Family · Infertility

Musings of a [Not Yet] Mommy | Chapter 3

It’s been exactly three weeks since I underwent my very first surgical experience.  For those who are wondering, I can sum it up with just three points:

  • The wait time was LOOOOOOONG!!  The procedure started at least a good 45 minutes after the scheduled time.  For a “Not Yet Mommy” waiting for the next step in trying to become a mommy, those minutes felt like eons.
  • Once they got the propofol into me, I was out.  I remember the anesthesiologist saying “We’ll see you in a bit,” and then I was waking up in the recovery room.  So I have no recollection of what went on in between.
  • Recovery was a breeze.  Except for having to remember to take two different antibiotics and some very mild cramping, there as really nothing to complain about.  After that first week, I was ready to entertain family for Thanksgiving.
But now that the surgery is water under the bridge, and some time has passed, some of the prior anxieties are coming back.  There are these little voices in my head that keep asking, “Will this work?  Will we need to take further steps?  What if, after all this, we still can’t conceive a child…ever?”  I suppose these are valid questions for a “Not Yet Mommy” to ask.
Except…it’s really only been three weeks.
It seems what they say is true – it’s through trials and uncertainty that your real character surfaces.
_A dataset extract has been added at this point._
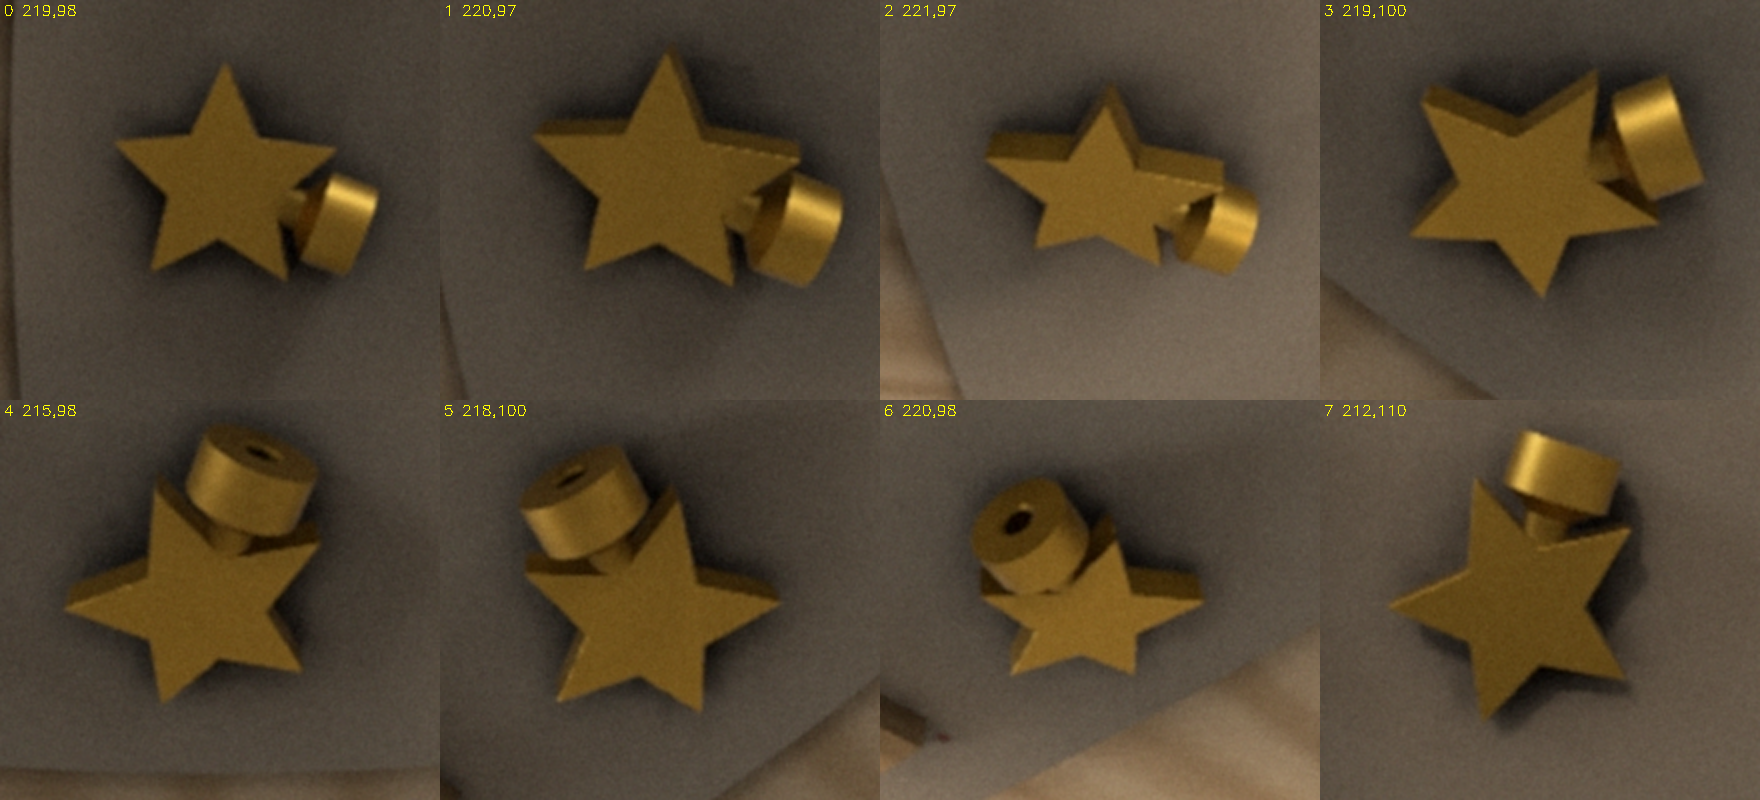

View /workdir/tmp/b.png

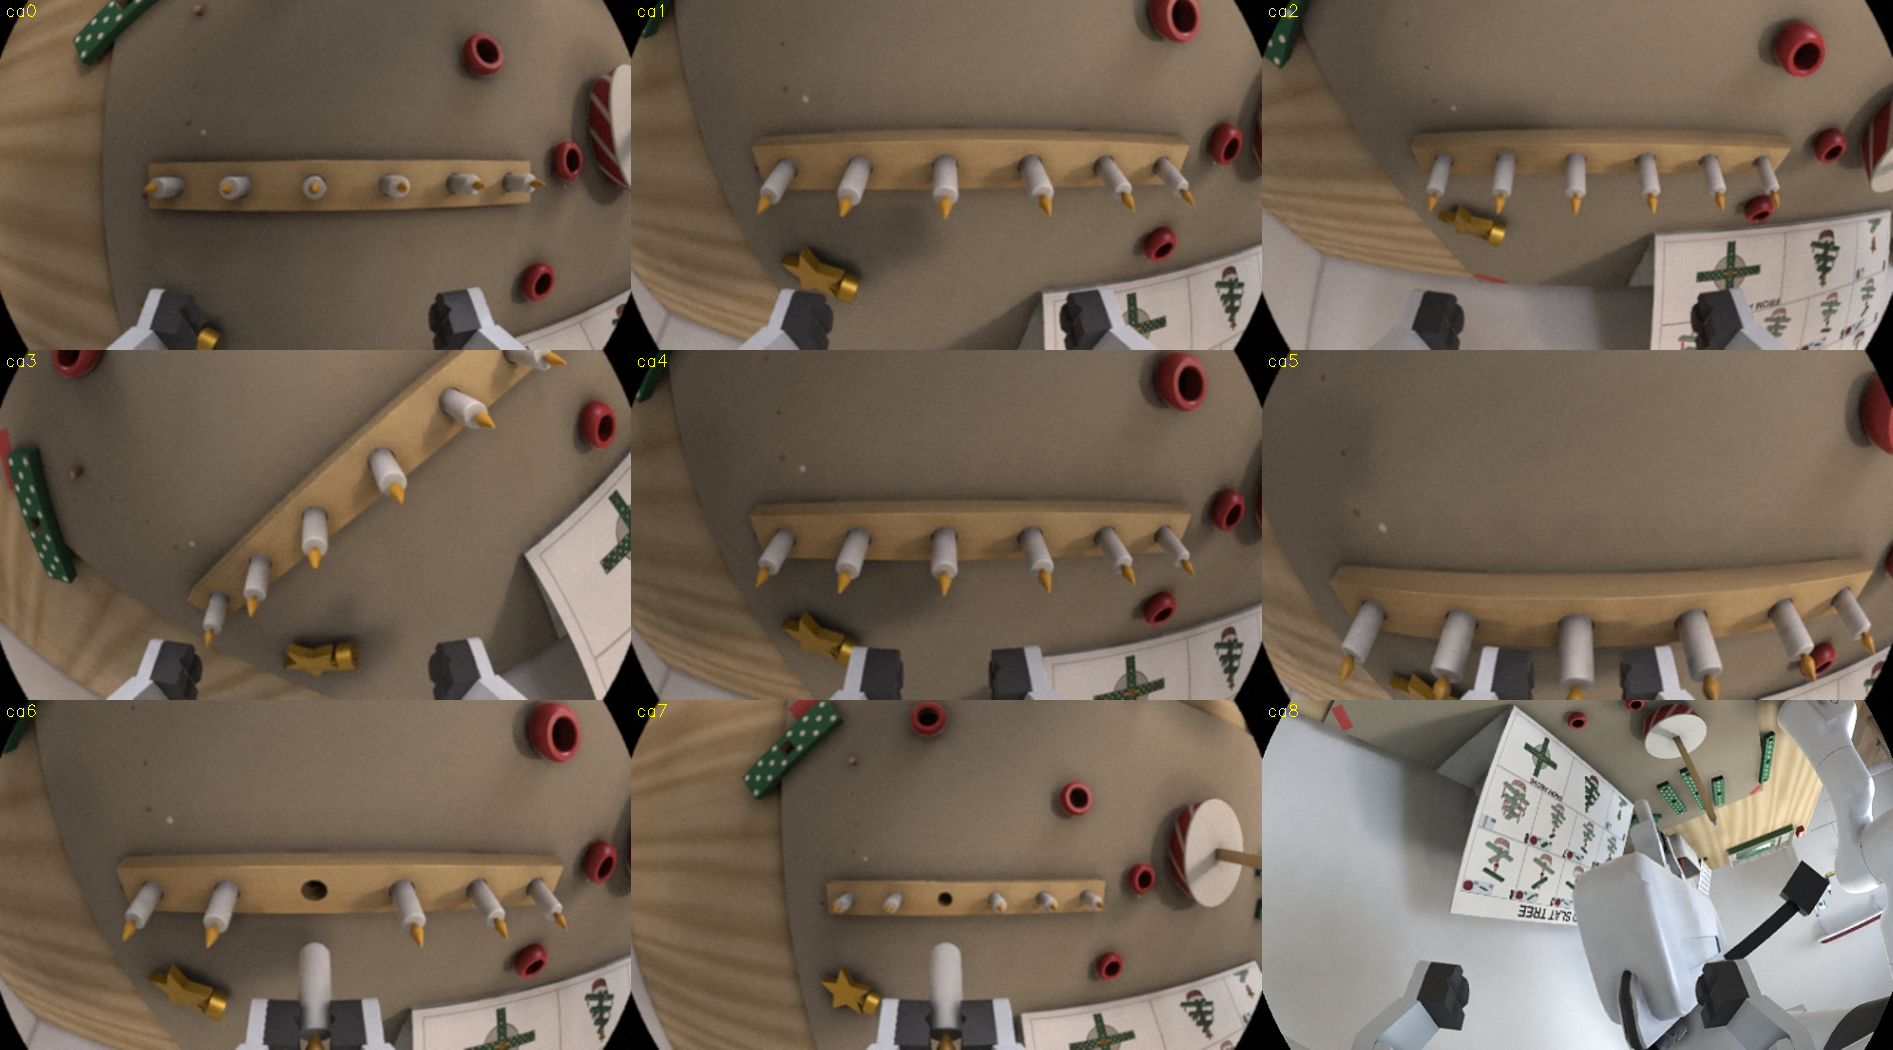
And apparently, I’m an impatient worry-wart who can’t simply let things play out in the time frame it takes for them to play out.  Typical me, actually…can’t say I’m surprised.  Why can’t I simply let things be and enjoy ever step on this journey for what it is?  Why am I always all to eager to move to the next stage, knowing this one passing me by will be gone forever?  There are always lessons to be learned, self-discovery to be had, and more facets of God to be explored with every step.  I need to take every step…and enjoy it for what it is.
So, in this season of my life, it’s all about finding out more about myself and just how much I need Christ.  It’s not just about our hopes and prayers for a child.  It’s about my heart needing to be changed over and over again to trust Him more and to become more like Him.  Patience is a virtue that doesn’t come naturally for me, and I need Him to grow that virtue in me.
In the end, perhaps that’s what God had in mind for this stage in my life.
At least, I have all of these awesome holiday festivities to keep me busy…for the time being.

PASADENA, CA!  HERE COME THE SPARTANS!!
It’s beginning to look a lot like Christmas…
The tree is UP!!  Ooo…sparkly!

Hope you all have a wonderful holiday season!